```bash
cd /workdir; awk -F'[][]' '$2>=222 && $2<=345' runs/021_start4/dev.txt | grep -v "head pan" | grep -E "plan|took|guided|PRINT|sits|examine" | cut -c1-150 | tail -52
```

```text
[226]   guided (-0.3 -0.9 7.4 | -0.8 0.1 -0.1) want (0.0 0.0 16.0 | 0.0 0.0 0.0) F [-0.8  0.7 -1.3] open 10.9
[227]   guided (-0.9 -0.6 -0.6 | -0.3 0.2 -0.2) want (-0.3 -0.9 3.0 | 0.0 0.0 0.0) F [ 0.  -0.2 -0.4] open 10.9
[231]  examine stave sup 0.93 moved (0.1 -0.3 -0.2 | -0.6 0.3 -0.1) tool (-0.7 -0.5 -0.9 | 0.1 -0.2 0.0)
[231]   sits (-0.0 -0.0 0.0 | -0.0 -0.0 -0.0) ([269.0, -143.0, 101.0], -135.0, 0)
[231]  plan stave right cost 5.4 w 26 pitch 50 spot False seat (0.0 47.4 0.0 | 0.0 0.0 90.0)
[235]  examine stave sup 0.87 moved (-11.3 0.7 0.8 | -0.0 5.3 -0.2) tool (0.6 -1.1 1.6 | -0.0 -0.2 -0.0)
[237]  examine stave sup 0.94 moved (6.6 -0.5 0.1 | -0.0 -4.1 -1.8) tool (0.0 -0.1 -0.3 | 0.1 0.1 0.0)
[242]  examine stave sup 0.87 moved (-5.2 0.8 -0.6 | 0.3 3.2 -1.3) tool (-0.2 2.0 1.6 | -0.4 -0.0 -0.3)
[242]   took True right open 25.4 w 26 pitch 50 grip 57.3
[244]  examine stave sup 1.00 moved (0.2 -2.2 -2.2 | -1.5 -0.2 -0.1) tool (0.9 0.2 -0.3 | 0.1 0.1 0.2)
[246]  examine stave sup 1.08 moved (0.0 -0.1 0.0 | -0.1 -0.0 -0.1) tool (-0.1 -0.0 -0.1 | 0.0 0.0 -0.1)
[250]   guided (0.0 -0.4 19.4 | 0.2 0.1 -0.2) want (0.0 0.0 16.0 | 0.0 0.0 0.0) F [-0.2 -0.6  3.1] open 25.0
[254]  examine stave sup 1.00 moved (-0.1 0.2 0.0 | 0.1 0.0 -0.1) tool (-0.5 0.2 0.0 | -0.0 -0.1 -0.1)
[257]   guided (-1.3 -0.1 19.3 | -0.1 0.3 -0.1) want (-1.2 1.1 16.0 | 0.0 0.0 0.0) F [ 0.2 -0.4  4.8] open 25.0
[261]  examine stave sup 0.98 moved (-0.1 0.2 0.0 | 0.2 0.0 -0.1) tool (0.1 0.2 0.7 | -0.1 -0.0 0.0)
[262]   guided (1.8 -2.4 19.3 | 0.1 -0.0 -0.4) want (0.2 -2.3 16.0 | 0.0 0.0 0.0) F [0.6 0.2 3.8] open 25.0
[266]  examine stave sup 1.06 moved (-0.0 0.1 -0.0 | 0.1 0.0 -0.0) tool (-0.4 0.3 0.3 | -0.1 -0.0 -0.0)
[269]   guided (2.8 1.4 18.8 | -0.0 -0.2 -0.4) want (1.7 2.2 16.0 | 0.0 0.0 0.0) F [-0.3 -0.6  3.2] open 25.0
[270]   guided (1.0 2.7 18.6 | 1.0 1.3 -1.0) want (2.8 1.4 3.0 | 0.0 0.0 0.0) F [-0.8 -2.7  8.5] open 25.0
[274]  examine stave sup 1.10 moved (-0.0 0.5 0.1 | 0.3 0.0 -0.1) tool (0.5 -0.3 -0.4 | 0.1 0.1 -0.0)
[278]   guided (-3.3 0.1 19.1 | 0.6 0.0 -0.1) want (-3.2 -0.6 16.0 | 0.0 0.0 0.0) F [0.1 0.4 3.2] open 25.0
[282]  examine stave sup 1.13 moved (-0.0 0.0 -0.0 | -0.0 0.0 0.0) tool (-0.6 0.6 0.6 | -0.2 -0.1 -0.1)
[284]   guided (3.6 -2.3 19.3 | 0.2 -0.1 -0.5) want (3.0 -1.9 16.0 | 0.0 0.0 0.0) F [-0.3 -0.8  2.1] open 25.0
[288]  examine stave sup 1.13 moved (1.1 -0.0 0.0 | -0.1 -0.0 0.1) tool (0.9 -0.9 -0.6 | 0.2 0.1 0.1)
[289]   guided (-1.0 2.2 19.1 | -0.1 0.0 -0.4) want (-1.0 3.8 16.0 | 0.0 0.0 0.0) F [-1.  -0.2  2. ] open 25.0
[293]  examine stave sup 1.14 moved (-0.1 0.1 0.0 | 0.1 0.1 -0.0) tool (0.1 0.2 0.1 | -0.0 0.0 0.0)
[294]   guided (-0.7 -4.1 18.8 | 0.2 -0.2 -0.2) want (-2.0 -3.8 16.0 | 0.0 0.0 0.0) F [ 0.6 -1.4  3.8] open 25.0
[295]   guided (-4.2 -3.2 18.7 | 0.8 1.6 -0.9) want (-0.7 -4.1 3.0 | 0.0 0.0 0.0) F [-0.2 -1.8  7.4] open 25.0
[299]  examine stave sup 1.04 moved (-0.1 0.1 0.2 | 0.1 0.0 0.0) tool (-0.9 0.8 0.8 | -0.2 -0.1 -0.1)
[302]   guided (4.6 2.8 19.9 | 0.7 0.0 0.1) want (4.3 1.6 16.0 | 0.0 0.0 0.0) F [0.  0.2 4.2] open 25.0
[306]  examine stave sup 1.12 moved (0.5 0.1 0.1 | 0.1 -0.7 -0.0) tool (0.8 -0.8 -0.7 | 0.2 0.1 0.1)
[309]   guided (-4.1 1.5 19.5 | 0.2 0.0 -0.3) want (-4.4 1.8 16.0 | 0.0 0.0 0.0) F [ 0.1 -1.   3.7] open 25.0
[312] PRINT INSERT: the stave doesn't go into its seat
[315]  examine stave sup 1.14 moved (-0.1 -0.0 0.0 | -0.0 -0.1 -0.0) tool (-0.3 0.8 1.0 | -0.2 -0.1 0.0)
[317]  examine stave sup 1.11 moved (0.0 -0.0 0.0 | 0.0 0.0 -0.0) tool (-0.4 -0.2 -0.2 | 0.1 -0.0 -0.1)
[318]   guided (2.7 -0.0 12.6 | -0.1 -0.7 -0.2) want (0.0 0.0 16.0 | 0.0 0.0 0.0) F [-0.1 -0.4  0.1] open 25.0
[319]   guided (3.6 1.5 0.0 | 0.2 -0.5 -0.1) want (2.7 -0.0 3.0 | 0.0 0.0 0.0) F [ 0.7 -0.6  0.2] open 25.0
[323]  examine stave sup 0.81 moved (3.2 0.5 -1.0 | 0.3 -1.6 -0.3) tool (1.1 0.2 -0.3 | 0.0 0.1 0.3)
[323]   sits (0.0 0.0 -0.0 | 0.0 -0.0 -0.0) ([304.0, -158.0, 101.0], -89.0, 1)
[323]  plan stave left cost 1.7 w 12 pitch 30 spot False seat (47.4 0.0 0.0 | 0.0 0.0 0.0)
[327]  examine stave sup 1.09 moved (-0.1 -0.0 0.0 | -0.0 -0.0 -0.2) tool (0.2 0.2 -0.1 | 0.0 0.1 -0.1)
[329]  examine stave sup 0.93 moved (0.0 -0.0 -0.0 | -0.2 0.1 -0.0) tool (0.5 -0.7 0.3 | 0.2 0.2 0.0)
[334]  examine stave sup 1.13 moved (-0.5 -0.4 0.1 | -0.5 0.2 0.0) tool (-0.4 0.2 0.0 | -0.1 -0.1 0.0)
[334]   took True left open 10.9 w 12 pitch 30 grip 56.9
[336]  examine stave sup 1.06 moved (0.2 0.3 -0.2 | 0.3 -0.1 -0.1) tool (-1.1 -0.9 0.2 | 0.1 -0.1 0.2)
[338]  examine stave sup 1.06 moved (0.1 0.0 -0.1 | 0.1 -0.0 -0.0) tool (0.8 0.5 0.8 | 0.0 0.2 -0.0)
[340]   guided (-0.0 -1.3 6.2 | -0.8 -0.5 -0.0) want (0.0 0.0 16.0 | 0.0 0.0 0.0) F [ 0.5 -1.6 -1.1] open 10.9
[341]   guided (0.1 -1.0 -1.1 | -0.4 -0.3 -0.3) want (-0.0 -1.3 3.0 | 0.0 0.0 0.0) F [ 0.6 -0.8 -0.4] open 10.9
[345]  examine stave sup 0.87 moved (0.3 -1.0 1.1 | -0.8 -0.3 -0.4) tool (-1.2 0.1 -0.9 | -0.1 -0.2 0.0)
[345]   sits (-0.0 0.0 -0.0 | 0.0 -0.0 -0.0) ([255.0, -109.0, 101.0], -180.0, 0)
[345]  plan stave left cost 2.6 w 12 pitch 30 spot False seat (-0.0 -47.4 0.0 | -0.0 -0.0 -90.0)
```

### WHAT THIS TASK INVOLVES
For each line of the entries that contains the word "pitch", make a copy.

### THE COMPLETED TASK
[231]  plan stave right cost 5.4 w 26 pitch 50 spot False seat (0.0 47.4 0.0 | 0.0 0.0 90.0)
[242]   took True right open 25.4 w 26 pitch 50 grip 57.3
[323]  plan stave left cost 1.7 w 12 pitch 30 spot False seat (47.4 0.0 0.0 | 0.0 0.0 0.0)
[334]   took True left open 10.9 w 12 pitch 30 grip 56.9
[345]  plan stave left cost 2.6 w 12 pitch 30 spot False seat (-0.0 -47.4 0.0 | -0.0 -0.0 -90.0)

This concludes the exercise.